Monday, May. 25, 1942
Gamblers' Dream
On the outskirts of Camden, N.J., within sight of Philadelphia's skyscrapers, a new million-dollar race track is nearing completion. Last week the State Racing Commission approved its inaugural meeting: July 18 to Sept. 12. It will be Jersey's first flat racing with legalized betting since 1893.

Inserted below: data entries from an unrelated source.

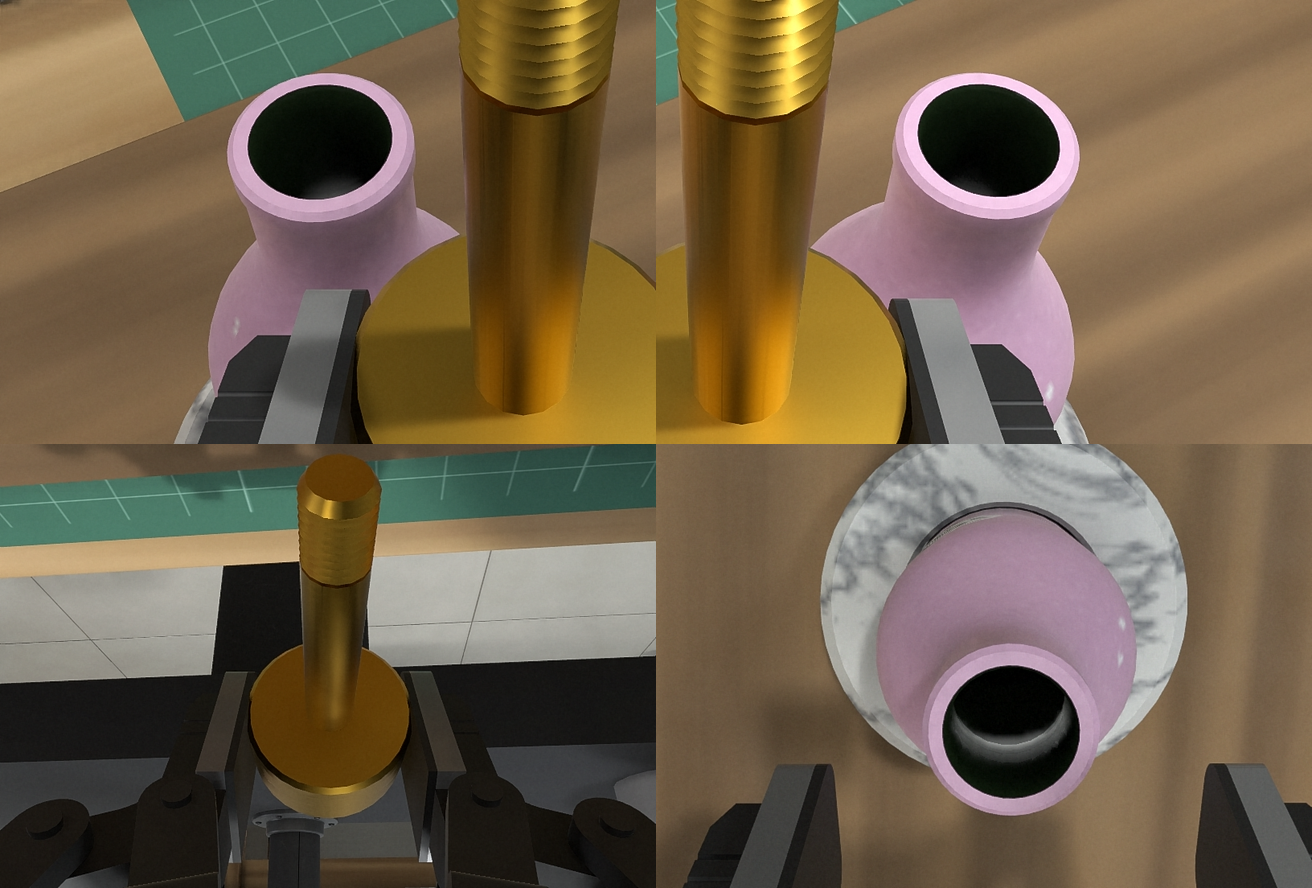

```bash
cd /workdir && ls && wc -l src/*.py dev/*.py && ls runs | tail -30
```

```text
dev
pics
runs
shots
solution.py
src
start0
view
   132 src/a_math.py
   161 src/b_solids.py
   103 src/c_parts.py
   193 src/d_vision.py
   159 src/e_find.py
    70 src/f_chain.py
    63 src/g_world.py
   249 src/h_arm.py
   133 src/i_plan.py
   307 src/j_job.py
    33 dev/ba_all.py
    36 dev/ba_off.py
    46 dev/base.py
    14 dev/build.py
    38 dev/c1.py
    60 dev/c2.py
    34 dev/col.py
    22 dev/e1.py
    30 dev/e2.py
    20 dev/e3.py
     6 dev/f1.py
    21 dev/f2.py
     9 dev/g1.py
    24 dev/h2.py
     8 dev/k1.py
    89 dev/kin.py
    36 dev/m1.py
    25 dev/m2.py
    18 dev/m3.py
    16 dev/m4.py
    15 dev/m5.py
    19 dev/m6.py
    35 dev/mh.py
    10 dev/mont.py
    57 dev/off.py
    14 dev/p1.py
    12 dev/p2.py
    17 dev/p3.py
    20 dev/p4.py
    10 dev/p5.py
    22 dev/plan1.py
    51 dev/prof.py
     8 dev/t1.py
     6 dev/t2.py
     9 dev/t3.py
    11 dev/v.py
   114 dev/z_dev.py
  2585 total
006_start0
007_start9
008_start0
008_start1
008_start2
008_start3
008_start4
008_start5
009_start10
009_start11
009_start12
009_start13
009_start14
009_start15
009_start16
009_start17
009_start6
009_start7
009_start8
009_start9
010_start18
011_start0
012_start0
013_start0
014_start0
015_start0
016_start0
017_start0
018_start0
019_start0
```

How Garden State Park came to be is a mystery to many Garden Staters. Ever since Contractor Eugene Mori and a group of fellow Camden County businessmen succeeded in getting a license, there had been angry howls from local church and civic groups. Two months ago, when the grandstand was fast taking shape, irate Association for the Prevention of a Race Track in Camden County petitioned the War Production Board to freeze the essential war materials being squandered on a "gamblers' dream." WPB investigated-- not once but twice--found that no priorities had been violated, no vital labor absorbed. Said Leon Henderson: "The people who are building the track are quite ingenious." Indeed they are. All Garden State's structural materials had been purchased before Pearl Harbor; 60% of the metal was secondhand, the second-hand "Lai-lies" (concrete-filled steel cylinders) used in place of steel columns are unsuitable for scrap; wood was substituted for metal wherever possible; a sprinkler system was rented from a Florida track. Instead of the 1,900 tons of steel originally planned, Boss Mori got along with 300.
Garden State Park is the 15th U.S. race track to be built in the past seven years. Two of its immediate predecessors were short-lived: Florida's Gulfstream Park lasted four days, California's Golden Gate Park lasted five. But Mr. Mori's track will be spared close competition; it is the only race track within 25 miles of Philadelphia. Operating in midsummer, between the closing of Delaware Park and the opening of Havre de Grace, it will fill a gap in the midEastern Seaboard's horse-racing circuit. Well aware that racegoers have spent record-breaking millions at Maryland and New York tracks this spring, ingenious Mr. Mori figures that his park should attract plenty of Philadelphians this summer. It is 10-c- by bus, 12 minutes by auto (even at 30 m.p.h.) and only 200 yards from a main-line Pennsy depot. But Mr. Mori may not have figured on all the uncertainties of wartime living.
Should bus and railroad space be rationed like gasoline, he may wish that he had not been so ingenious.